Fair market price verification and compliance ledger check for Ultrasound Diagnostic: Thyroid / Soft Tissue Neck. This national medical baseline tracking benchmark is optimized for regional healthcare billing transparency audits.

* Benchmark estimate calculated based on geographic medians and statutory healthcare compliance standards.
Regional Fair Price
$310.00
Maximum recommended reimbursement baseline

Regional Pricing Compliance & Statutory Audit Standards

Analyzing systemic hospital invoice structures across the Low Moor (VIRGINIA) metropolitan zone uncovers recurring overcharge metrics that heavily impact out-of-pocket patient liability.
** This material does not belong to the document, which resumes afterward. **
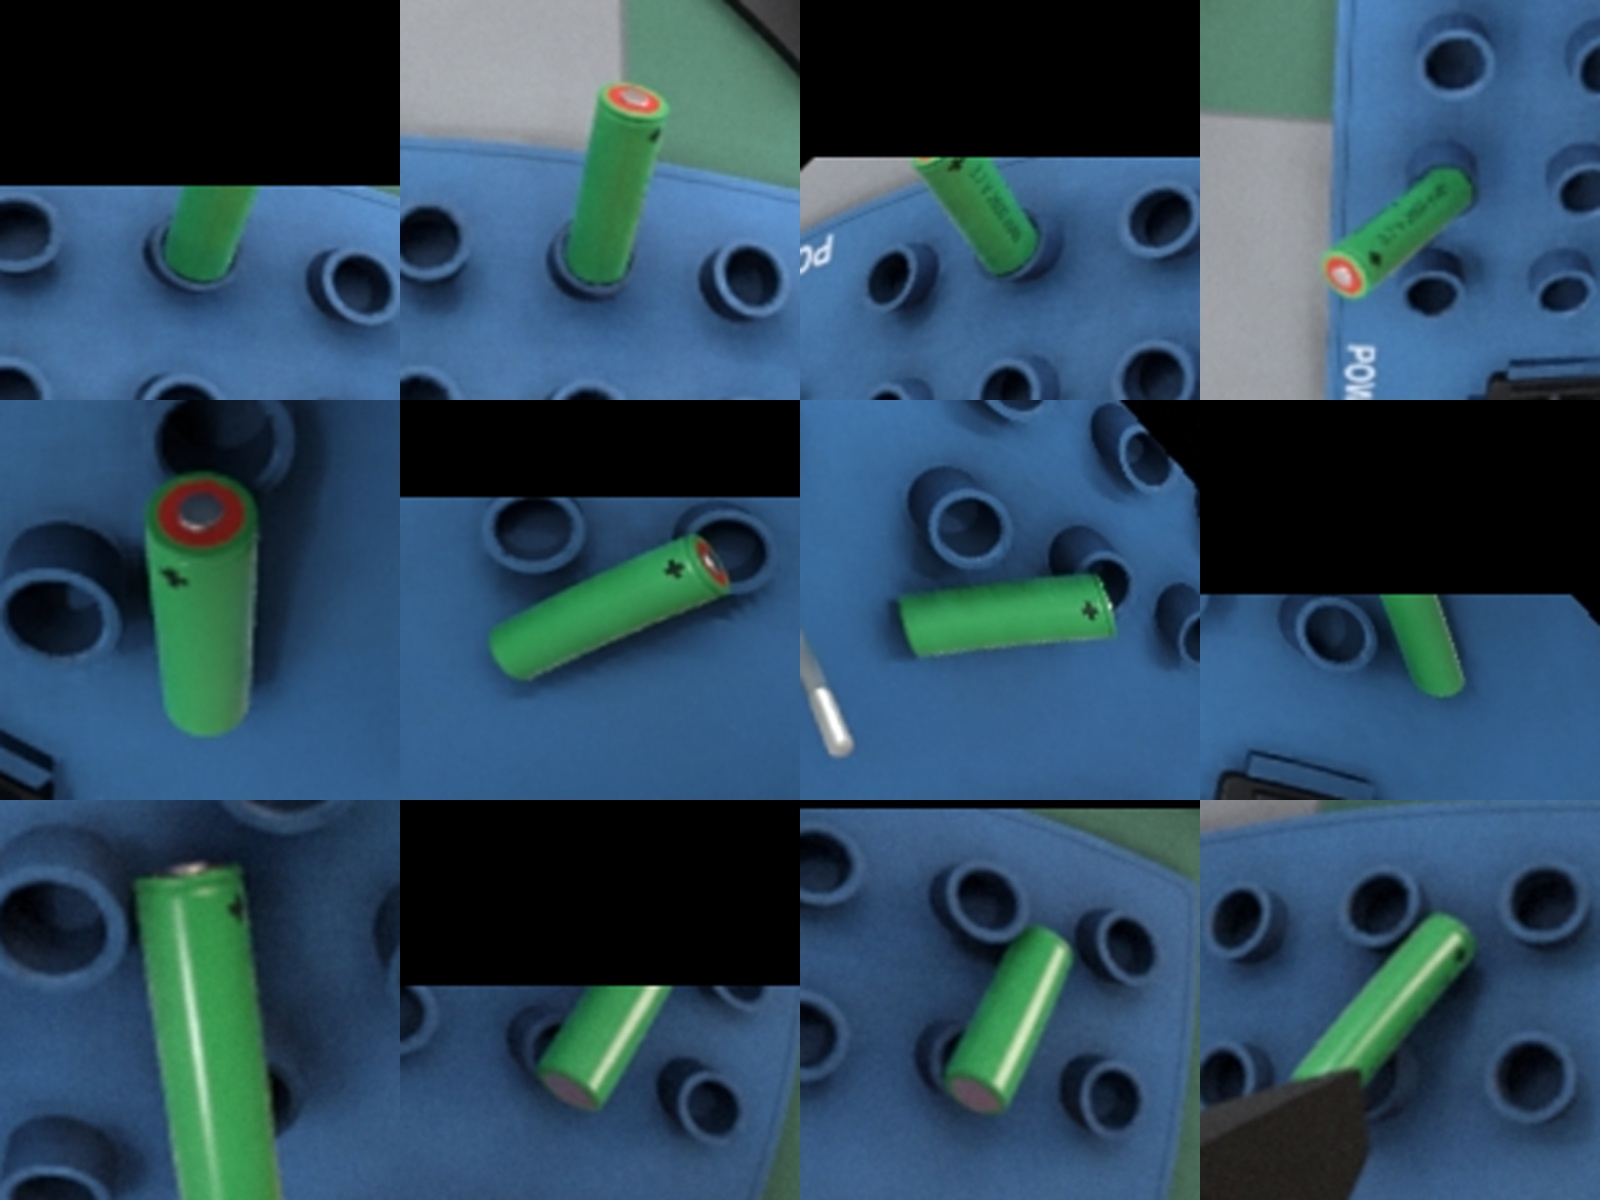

State-level healthcare transparency reports show that standard patient statements inside Virginia contain severe upcoding errors, hidden facility fees, and duplicate tracking entries.

Focus analysis on tracking entries for CPT 76536 (Ultrasound Diagnostic: Thyroid / Soft Tissue Neck) performed at Local Facility reveals that automated billing software regularly unbundles globally approved clinical care packages. While the verified national median compliance baseline for this service settles at $310.00, unadjusted hospital invoices within the Low Moor district routinely spike, fluctuating dynamically between $418.50 up to an extreme ceiling of $821.50. Submitting an account audit based on this regional spread effectively shifts the legal burden of proof back onto the medical center's billing department.

To establish a defensible foundation for an official billing adjustment, consumers must leverage the Fair Debt Collection Practices Act (FDCPA) consumer credit protection codes as well as the consumer compliance guidelines locked within Section 2799B-6 of the Public Health Service Act (Federal No Surprises Act). Medical groups enforce strict timely filing windows, providing a maximum regulatory limitation of 160 days before the account balance is authorized for hostile transfer to external collection agencies. Take immediate, data-backed control of your medical debt by executing a localized compliance check against our secure regional database right now.